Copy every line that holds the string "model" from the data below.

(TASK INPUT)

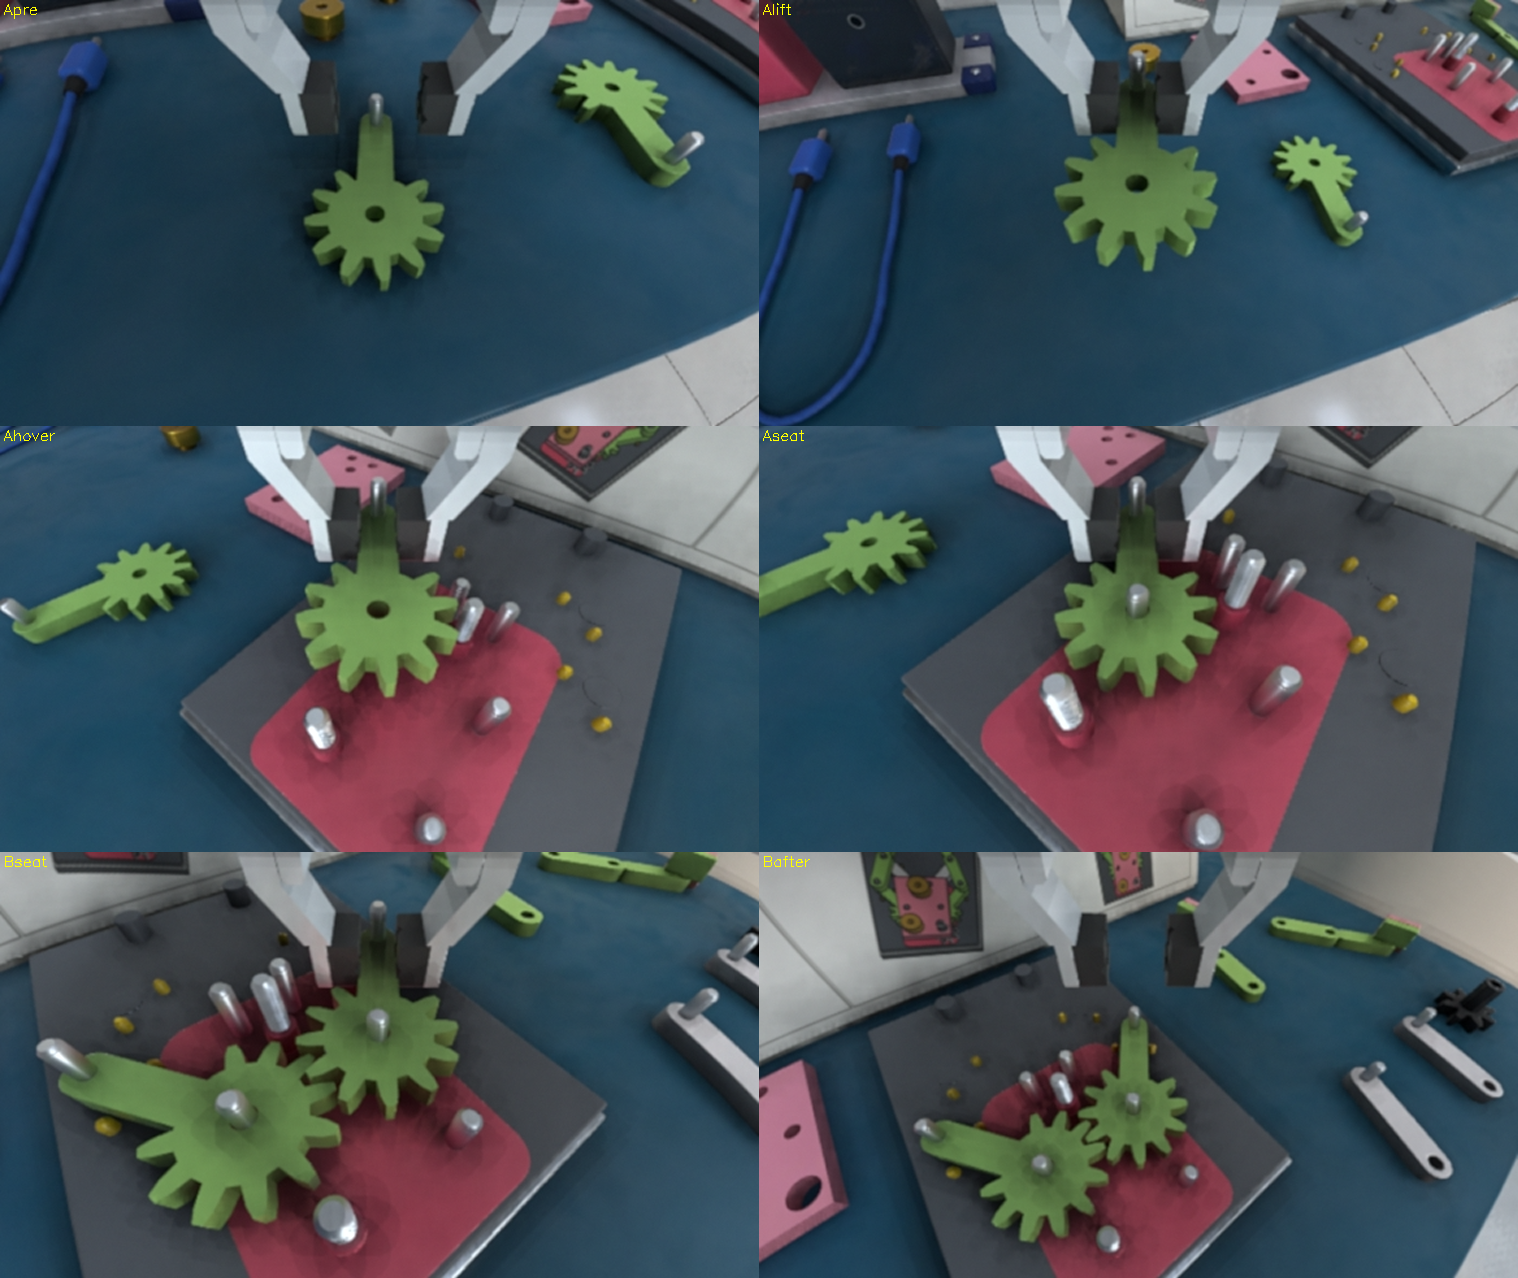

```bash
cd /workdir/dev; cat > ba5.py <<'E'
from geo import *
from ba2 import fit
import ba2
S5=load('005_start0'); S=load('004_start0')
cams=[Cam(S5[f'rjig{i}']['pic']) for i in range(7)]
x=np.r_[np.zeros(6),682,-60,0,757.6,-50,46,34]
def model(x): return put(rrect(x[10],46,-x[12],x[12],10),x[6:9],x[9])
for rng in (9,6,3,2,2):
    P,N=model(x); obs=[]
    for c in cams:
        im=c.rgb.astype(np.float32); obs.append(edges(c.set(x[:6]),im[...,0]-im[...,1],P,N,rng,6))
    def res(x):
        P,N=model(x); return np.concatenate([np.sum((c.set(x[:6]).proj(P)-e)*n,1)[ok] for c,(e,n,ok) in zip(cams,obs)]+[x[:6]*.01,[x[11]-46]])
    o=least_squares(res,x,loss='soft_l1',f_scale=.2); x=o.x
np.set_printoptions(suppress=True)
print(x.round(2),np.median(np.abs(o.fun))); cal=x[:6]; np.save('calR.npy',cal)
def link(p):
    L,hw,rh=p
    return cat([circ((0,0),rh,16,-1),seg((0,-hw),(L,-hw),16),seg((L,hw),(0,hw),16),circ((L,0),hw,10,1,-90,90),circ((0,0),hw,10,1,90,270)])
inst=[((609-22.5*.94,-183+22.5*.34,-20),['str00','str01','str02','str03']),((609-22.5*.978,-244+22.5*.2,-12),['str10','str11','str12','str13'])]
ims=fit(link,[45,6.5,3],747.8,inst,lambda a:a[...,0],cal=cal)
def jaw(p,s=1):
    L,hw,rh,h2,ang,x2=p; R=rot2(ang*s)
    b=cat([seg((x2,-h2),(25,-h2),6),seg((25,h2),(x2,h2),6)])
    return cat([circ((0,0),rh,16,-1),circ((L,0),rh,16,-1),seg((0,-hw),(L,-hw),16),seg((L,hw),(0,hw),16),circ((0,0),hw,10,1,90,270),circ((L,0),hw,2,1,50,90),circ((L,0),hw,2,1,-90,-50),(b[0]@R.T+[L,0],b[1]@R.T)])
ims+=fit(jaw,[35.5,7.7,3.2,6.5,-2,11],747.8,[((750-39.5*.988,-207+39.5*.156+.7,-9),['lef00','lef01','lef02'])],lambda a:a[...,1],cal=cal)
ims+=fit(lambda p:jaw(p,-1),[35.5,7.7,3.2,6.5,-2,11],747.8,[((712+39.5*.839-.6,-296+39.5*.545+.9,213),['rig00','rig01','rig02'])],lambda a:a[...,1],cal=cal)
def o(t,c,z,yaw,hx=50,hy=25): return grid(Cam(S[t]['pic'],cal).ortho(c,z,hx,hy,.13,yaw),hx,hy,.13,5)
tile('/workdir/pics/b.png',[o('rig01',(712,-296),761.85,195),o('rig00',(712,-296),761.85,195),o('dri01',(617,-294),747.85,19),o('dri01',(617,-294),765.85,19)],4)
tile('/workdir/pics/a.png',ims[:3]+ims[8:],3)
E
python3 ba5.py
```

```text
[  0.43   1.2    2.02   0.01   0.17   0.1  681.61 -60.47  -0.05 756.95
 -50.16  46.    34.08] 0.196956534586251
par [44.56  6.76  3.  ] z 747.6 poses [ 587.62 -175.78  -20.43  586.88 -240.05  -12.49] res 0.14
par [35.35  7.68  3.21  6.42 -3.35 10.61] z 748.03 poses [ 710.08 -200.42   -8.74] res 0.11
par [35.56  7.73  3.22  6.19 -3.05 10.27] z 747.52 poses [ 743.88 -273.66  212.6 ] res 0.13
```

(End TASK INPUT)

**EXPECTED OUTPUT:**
def model(x): return put(rrect(x[10],46,-x[12],x[12],10),x[6:9],x[9])
    P,N=model(x); obs=[]
        P,N=model(x); return np.concatenate([np.sum((c.set(x[:6]).proj(P)-e)*n,1)[ok] for c,(e,n,ok) in zip(cams,obs)]+[x[:6]*.01,[x[11]-46]])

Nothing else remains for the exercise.